Experimenting at the edge of workforce analytics and AI.
An independent, educational research project exploring what happens when you point modern AI tools at real workforce analytics problems — using only public data, open methods, and a healthy sense of curiosity.
What is WARLAB?
WARLAB is an experimental sandbox for workforce analytics research. It exists to ask questions, test ideas, and share what's learned — not to sell anything or represent anyone.
The work here sits at the intersection of people analytics, AI tooling, and the kinds of messy, interesting problems that don't fit neatly into a vendor demo. Think of it less as a polished product and more as a researcher's open notebook: some entries are refined, some are rough sketches, and all of them are honest about what worked and what didn't.
Everything published through WARLAB is built on publicly available data, synthetic datasets, and general domain knowledge. No proprietary data. No employer systems. No confidential information of any kind.
How This Works
It's educational, not commercial.
WARLAB doesn't sell products, services, or consulting. The goal is learning — and sharing that learning with others working in the same space.
It's experimental, not authoritative.
Research outputs are working hypotheses, not finished conclusions. Methods are documented so others can replicate, challenge, or build on them. If something's wrong, that's useful information too.
It's AI-generated, made available for human evaluation.

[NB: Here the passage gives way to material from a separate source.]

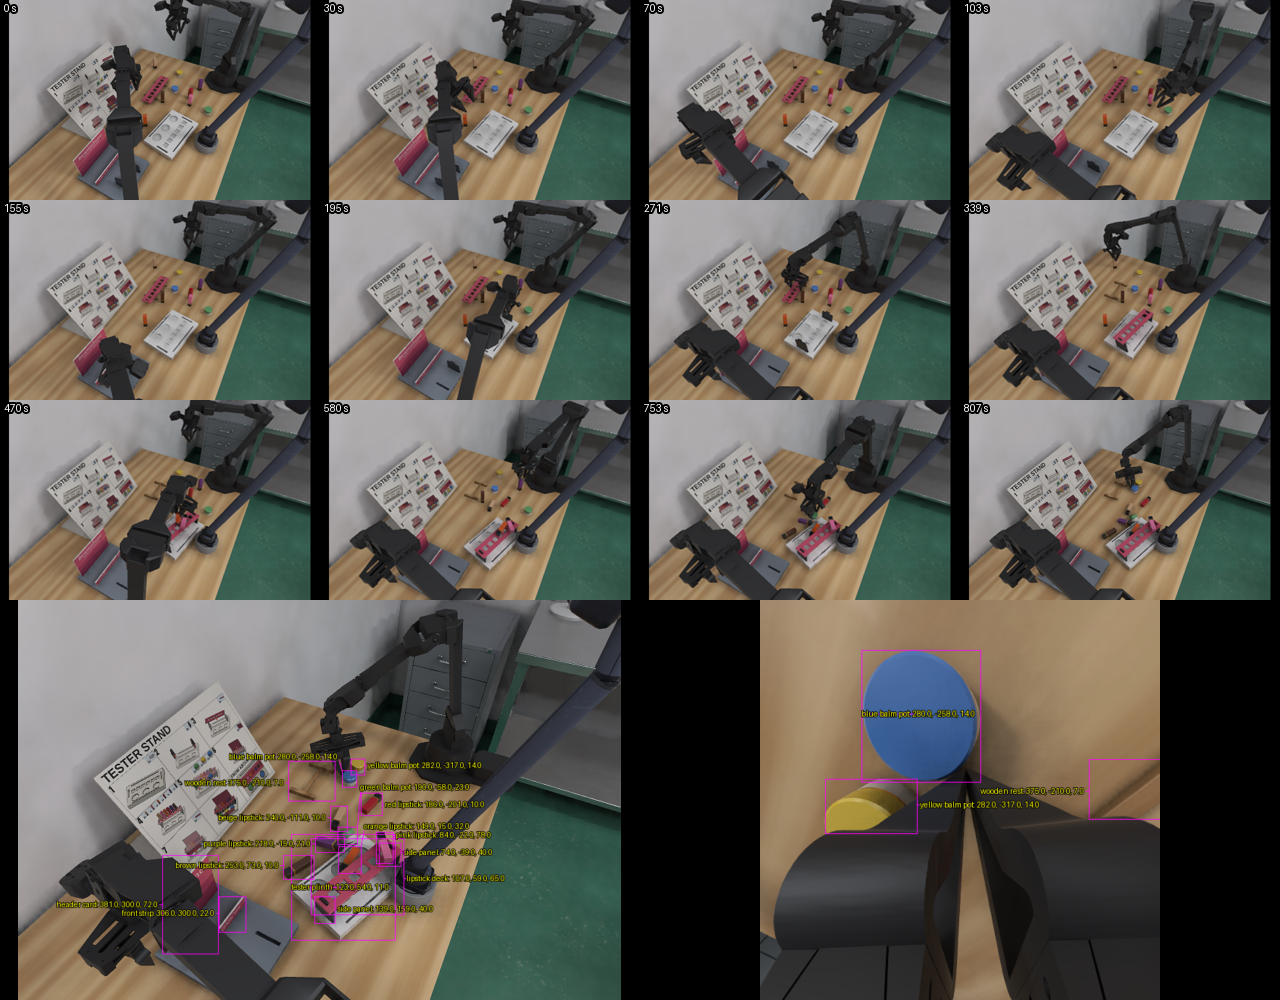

Most content here is generated by AI tools — large language models, coding assistants, analytical platforms. That's the point. WARLAB publishes AI outputs so practitioners can see what these tools actually produce, evaluate the quality themselves, and form their own conclusions about what works and what doesn't.
It's independent.
WARLAB is not affiliated with, endorsed by, or representative of any employer, financial institution, or commercial entity. Opinions and findings are the project's own.
What You'll Find Here
Research Projects
Explorations into agentic AI workflows for HR data, workforce pattern analysis, natural language interfaces for people data, and the governance frameworks needed to do any of this responsibly.
Published Resources
Templates, reference architectures, methodology write-ups — designed to be genuinely useful to other practitioners, not gated behind a signup form.
Blog
Written the way a practitioner actually thinks about this work: what the real problems are, what's promising, what's overhyped, and what keeps you up at night in a regulated industry.
Data & Methods
Everything we publish is built on public sources or synthetic data. No proprietary systems. No confidential datasets. Full disclosure of AI use.
Methods are documented, findings are shared, and everything can be audited. That's the only way to build trust in research that uses AI tools. We're here to show you what's real and what's not.
Governance
WARLAB operates under a transparent governance charter that defines what we do, what we don't, and how we make decisions. This isn't a marketing exercise — it's how we hold ourselves accountable.
The charter covers data sourcing, AI use disclosure, publication standards, and conflict-of-interest management. If we violate it, the charter itself explains how and why that matters.